NYSSA • The New York State Society of Anesthesiologists, Inc.
Volume 76 Number 2
An anesthesiology resident on overnight call receives a pager call for a trauma arriving at his level 1 trauma center. He takes the airway box and runs to the ER. However, the trauma is called off. Apparently, it was an elderly man on anticoagulants who fell in the bathroom and was hypotensive en route to the hospital. The resident noticed that his attending anesthesiologist was conspicuously absent during this time.
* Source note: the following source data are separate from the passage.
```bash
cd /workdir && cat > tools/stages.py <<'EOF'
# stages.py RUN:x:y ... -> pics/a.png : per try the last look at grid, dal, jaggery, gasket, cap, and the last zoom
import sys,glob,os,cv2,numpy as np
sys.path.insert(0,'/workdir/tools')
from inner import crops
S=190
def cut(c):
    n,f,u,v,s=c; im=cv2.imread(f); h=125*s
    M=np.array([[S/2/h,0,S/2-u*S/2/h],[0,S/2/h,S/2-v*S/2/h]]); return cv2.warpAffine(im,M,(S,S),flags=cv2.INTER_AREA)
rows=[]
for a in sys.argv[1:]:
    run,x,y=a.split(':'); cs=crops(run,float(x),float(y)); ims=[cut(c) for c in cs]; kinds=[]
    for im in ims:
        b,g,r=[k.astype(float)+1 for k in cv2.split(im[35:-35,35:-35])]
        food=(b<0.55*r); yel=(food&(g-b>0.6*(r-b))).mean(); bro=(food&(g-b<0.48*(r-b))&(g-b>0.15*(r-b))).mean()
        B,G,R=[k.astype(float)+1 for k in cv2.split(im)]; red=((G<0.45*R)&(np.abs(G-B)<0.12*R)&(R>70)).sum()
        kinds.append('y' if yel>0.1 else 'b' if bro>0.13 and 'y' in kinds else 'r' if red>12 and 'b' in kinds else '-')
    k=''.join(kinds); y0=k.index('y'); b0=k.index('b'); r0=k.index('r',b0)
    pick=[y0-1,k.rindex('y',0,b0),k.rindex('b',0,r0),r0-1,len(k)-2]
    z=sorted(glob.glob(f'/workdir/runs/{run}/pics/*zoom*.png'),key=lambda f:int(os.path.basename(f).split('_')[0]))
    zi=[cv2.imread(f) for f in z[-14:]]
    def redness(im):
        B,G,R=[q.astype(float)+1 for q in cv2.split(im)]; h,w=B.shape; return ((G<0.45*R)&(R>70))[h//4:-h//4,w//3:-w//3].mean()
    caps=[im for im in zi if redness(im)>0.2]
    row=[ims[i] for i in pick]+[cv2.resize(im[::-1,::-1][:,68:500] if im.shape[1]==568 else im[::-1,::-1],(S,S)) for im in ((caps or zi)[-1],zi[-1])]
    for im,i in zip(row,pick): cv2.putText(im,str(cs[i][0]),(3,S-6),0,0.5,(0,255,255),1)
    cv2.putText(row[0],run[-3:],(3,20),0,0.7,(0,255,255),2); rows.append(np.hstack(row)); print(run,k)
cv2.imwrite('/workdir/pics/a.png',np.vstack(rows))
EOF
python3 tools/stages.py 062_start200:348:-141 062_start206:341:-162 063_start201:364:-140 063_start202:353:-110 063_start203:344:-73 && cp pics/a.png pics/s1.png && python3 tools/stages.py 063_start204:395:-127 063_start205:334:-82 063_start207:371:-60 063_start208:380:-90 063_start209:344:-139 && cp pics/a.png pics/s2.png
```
This is unusual, he thinks, and he wonders where the attending might be since he should have received the call too. The resident calls the attending’s phone. No response. He gently knocks on the attending call room door. No response. He then opens the door and finds his attending out cold! He shakes him and checks his pulse. He’s alive. The resident then calls the other on-call residents and the OB anesthesiologist for help, and they bring the attending to the ER. The attending had uncontrolled diabetes mellitus and had fallen into a keto-acidotic coma.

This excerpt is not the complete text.